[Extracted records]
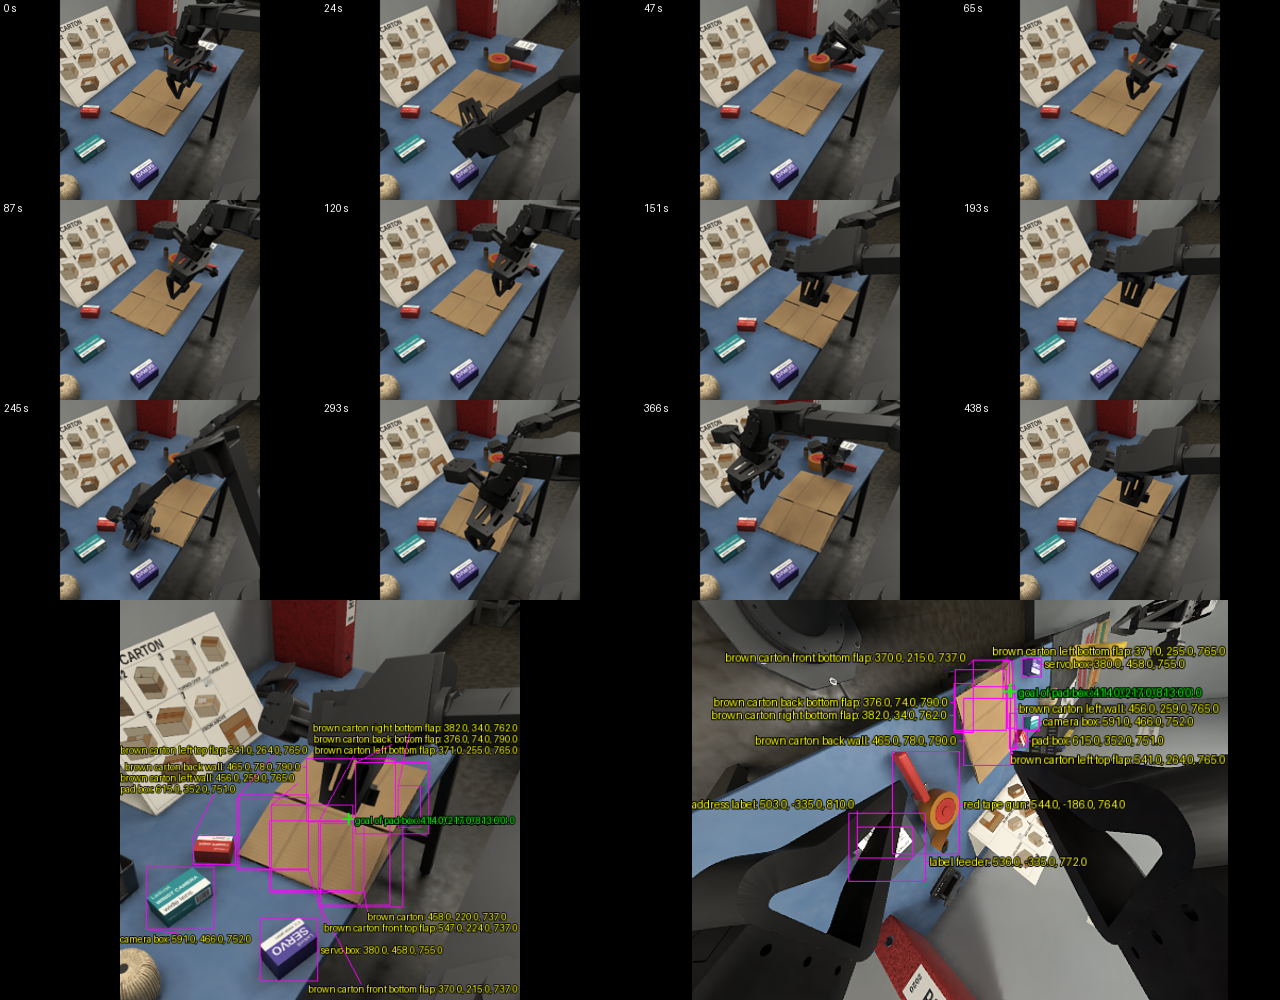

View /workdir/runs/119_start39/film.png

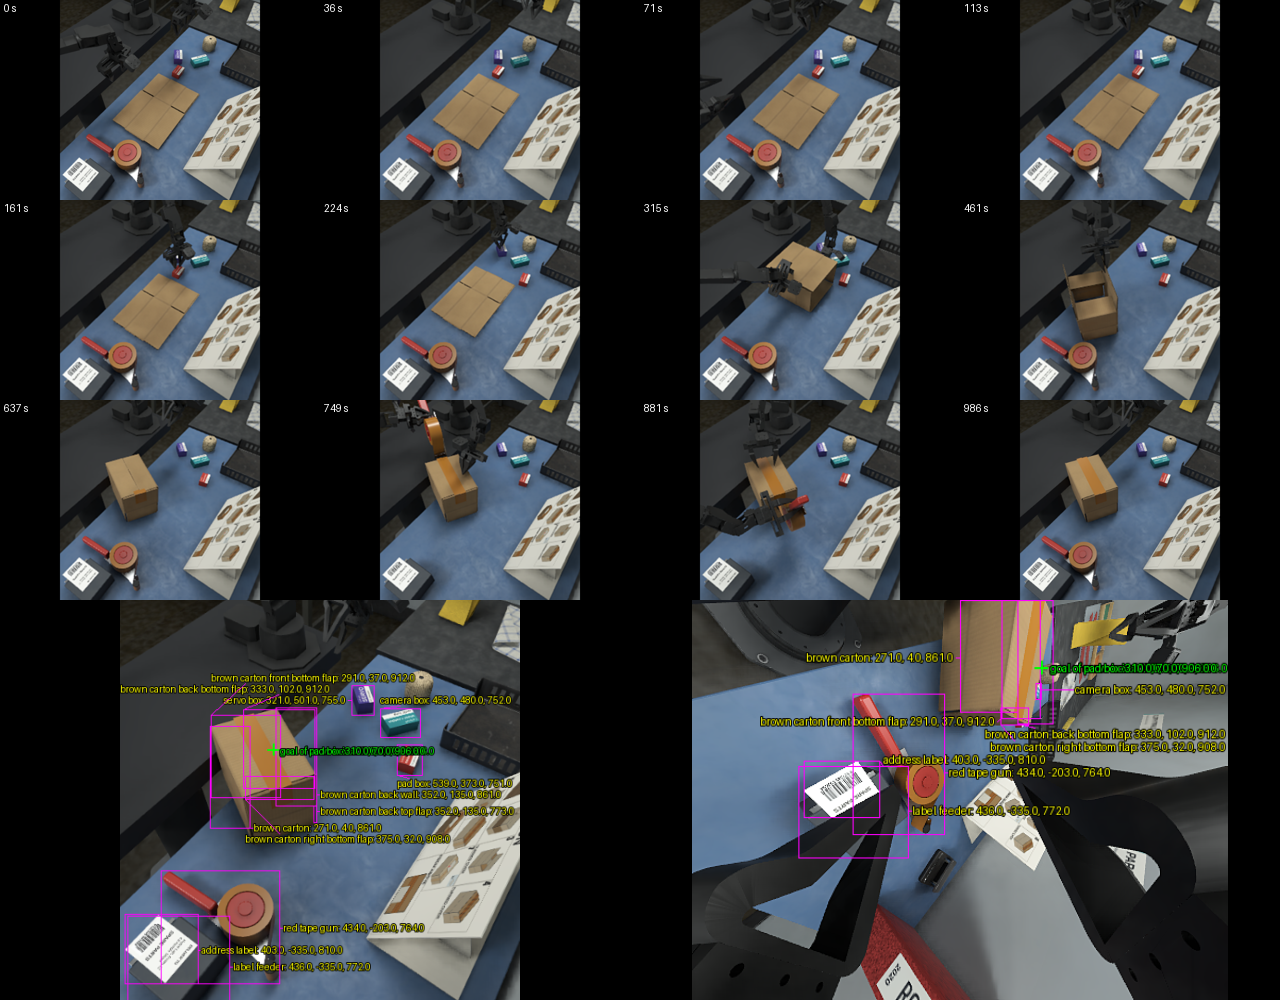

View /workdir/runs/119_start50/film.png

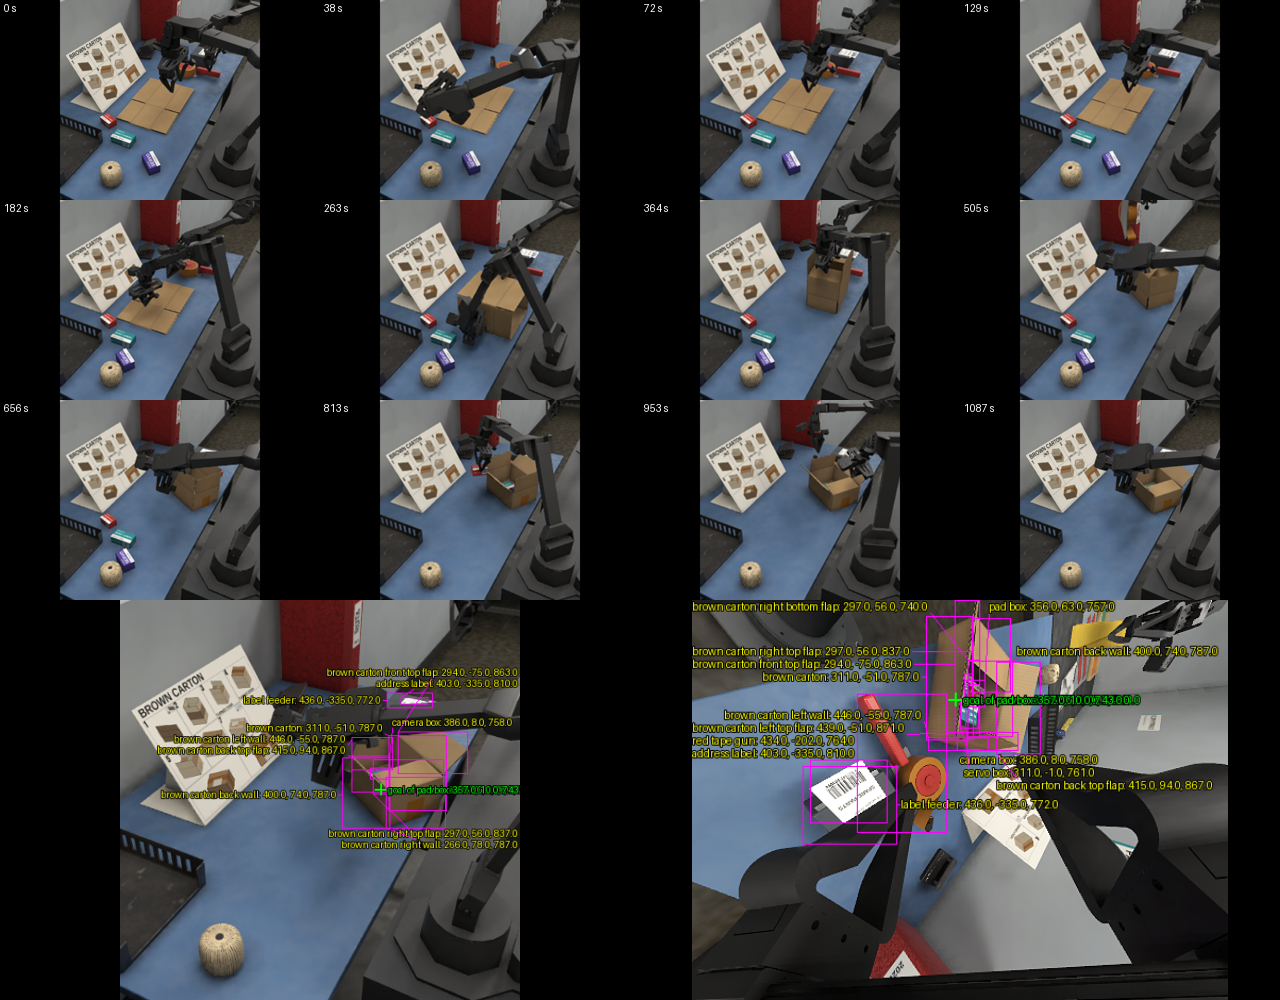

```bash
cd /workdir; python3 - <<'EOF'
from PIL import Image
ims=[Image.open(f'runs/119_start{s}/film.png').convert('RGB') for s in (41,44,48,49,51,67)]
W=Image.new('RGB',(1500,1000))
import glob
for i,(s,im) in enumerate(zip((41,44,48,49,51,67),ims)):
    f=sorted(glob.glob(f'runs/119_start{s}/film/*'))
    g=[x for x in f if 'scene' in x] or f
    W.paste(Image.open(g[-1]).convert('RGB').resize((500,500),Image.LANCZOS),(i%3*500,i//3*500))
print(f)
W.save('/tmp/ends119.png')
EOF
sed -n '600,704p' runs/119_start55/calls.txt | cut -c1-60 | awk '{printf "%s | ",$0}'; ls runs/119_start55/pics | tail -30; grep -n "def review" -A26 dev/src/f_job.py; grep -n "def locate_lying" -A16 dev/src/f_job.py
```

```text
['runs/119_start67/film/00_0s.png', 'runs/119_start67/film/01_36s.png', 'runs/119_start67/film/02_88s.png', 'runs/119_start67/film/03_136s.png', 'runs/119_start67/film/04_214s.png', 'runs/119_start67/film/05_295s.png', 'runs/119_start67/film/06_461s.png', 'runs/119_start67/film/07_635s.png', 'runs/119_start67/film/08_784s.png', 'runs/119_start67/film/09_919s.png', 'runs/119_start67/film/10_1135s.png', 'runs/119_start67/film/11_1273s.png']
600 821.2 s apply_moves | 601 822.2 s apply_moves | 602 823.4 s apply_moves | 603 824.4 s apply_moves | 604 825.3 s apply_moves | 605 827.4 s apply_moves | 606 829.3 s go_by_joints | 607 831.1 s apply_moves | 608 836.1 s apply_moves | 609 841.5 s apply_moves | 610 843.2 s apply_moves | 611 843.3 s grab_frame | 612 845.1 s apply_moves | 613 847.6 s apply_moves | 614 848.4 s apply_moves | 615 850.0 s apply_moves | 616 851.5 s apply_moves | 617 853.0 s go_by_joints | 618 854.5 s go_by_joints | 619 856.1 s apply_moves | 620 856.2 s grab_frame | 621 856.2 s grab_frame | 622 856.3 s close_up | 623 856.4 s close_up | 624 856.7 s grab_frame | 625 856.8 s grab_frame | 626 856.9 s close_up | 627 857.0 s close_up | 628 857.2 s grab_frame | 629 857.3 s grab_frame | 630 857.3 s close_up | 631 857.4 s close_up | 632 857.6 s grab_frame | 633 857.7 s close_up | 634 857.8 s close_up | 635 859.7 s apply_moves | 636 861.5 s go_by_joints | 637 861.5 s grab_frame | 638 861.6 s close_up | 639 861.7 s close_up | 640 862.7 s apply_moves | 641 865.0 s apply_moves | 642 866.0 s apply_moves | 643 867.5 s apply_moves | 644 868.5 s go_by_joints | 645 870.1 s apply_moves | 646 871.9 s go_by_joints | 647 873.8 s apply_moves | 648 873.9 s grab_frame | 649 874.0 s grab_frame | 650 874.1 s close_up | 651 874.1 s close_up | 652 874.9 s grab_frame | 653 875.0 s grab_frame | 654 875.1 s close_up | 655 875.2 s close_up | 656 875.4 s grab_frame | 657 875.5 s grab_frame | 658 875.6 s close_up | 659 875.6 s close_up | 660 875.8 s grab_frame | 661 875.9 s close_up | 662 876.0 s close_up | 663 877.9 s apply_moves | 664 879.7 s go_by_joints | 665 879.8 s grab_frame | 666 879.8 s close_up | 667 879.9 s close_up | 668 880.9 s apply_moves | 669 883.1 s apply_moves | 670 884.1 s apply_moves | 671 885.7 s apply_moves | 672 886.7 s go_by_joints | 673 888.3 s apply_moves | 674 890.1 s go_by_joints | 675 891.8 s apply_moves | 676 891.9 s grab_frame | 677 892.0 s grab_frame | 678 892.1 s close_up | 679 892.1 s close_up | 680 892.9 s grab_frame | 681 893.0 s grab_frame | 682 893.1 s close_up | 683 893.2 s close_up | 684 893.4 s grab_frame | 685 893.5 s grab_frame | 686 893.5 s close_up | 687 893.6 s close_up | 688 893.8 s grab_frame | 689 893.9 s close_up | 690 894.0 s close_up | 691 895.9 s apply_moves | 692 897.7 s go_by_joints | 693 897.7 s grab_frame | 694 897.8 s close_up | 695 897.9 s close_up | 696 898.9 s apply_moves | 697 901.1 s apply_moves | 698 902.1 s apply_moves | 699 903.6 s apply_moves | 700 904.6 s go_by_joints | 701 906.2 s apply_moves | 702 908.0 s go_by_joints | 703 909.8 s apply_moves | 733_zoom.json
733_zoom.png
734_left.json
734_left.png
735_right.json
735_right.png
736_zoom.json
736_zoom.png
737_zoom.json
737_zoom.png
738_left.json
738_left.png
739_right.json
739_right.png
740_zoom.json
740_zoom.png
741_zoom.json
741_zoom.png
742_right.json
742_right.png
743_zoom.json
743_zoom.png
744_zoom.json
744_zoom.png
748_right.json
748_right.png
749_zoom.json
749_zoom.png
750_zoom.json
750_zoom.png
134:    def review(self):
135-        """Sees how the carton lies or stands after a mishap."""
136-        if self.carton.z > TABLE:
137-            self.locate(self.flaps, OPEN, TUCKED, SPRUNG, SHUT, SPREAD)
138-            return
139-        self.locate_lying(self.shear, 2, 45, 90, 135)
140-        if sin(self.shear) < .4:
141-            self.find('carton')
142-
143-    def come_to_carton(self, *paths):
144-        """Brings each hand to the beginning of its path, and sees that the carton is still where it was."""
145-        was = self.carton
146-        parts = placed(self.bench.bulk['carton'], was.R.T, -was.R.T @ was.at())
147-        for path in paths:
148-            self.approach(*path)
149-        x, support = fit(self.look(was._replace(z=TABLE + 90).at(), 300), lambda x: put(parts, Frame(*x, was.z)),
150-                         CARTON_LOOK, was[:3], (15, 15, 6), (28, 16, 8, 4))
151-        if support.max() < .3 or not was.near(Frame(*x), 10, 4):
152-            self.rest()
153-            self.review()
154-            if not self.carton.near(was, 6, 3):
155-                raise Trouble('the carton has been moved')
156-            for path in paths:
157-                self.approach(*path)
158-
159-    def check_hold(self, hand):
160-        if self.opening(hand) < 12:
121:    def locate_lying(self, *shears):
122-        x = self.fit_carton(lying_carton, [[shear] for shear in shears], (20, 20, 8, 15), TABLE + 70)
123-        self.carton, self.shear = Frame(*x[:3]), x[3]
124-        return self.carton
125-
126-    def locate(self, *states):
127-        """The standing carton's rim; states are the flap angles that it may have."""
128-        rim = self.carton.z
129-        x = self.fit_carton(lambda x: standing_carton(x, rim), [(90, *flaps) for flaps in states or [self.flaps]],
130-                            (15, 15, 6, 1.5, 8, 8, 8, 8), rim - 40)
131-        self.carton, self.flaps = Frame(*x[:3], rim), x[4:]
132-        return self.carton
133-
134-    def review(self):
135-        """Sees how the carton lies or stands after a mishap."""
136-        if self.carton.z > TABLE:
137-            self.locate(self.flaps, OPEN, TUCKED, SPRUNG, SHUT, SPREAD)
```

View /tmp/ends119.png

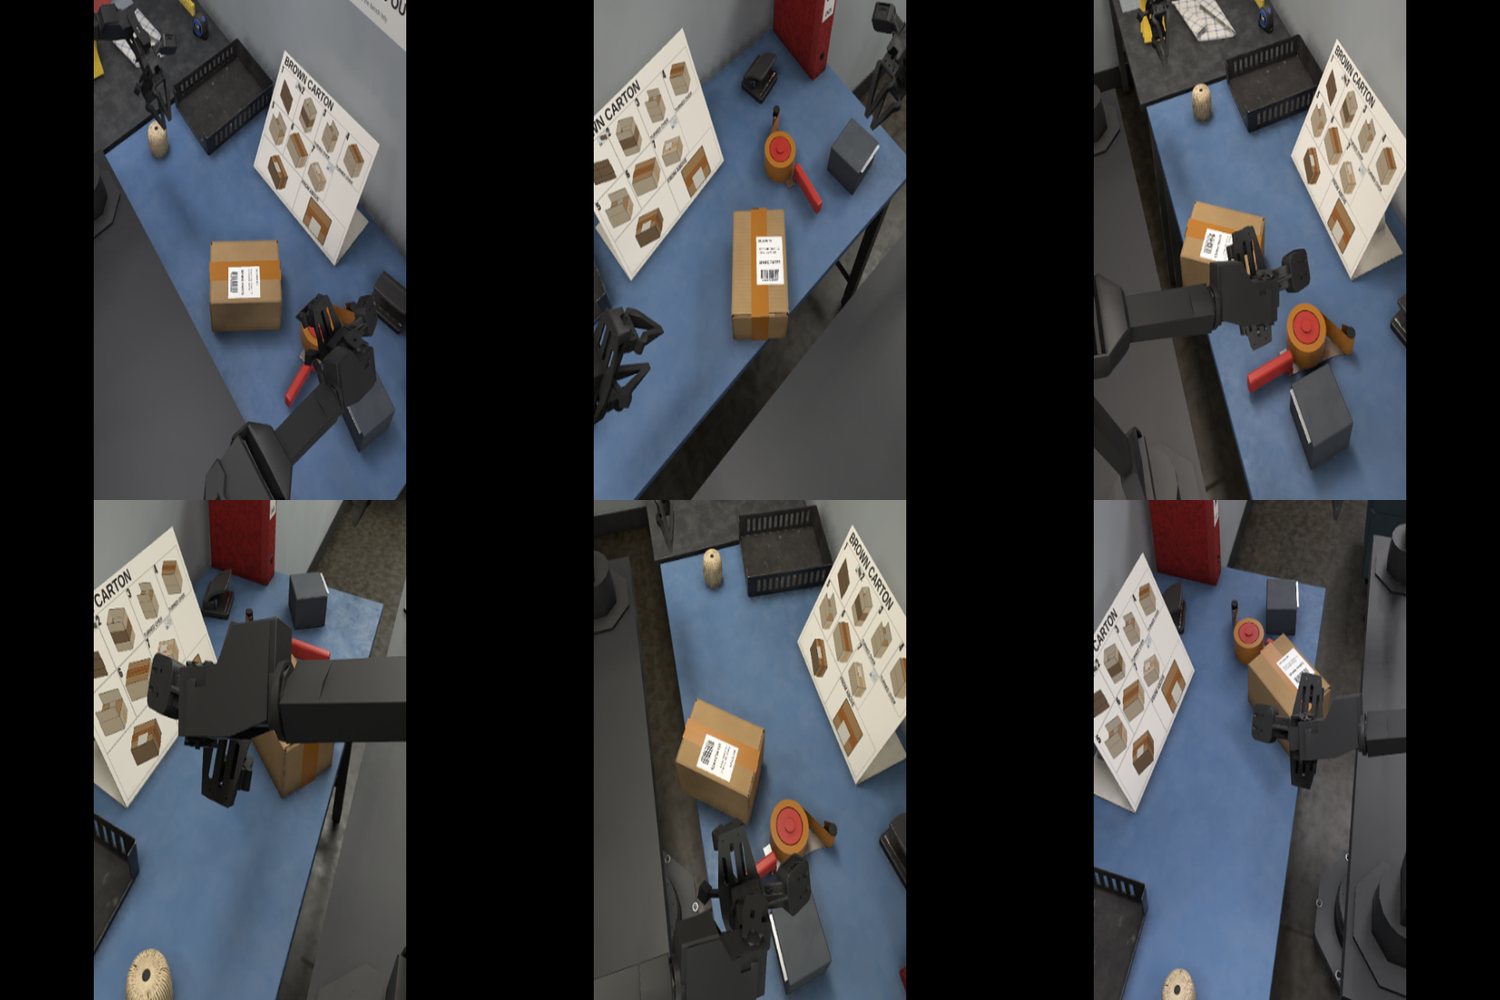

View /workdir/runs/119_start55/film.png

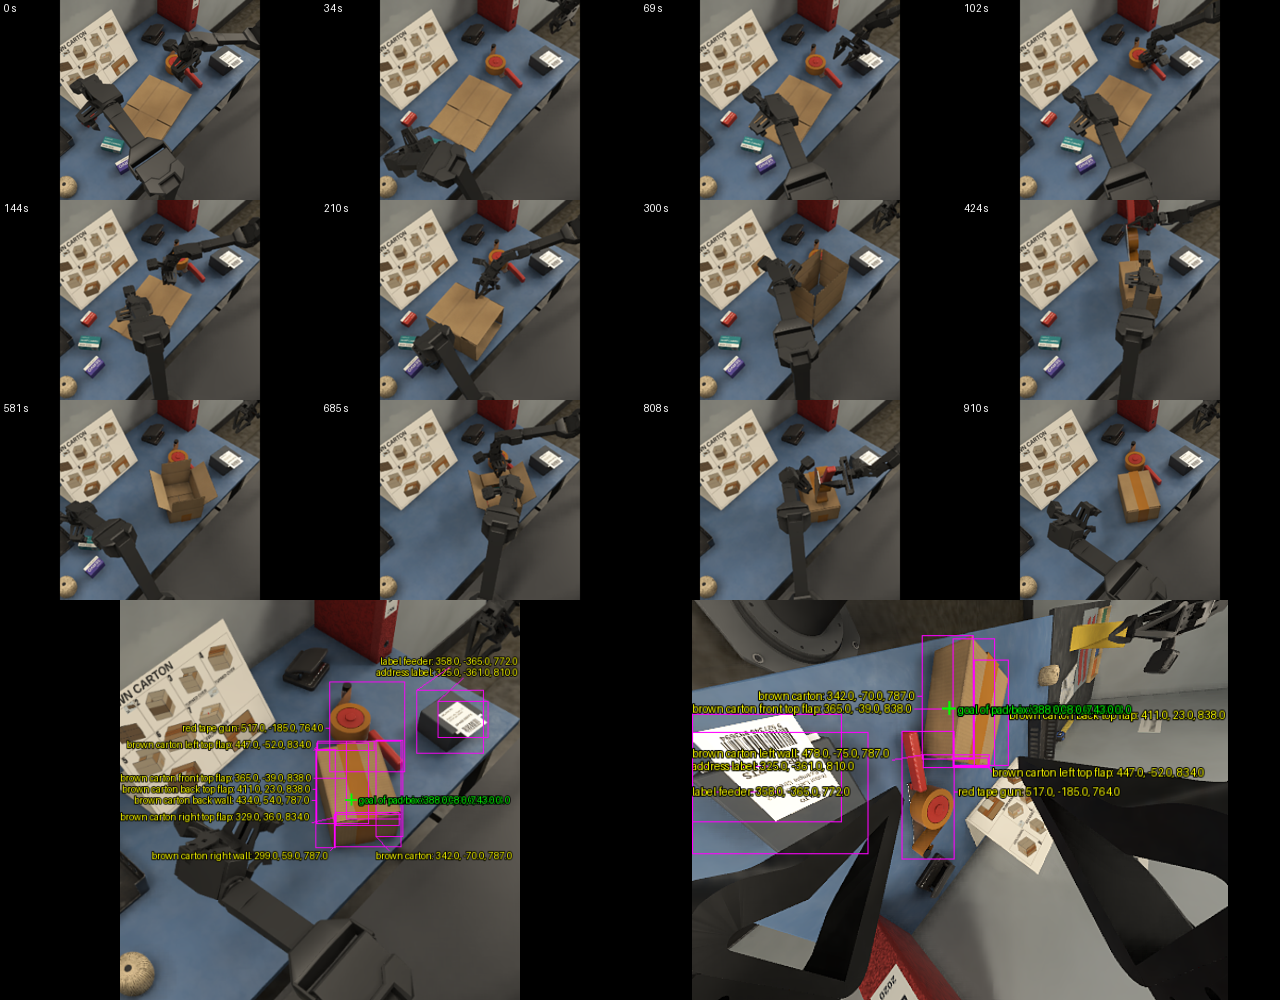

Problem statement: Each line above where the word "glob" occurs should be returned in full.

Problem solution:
import glob
    f=sorted(glob.glob(f'runs/119_start{s}/film/*'))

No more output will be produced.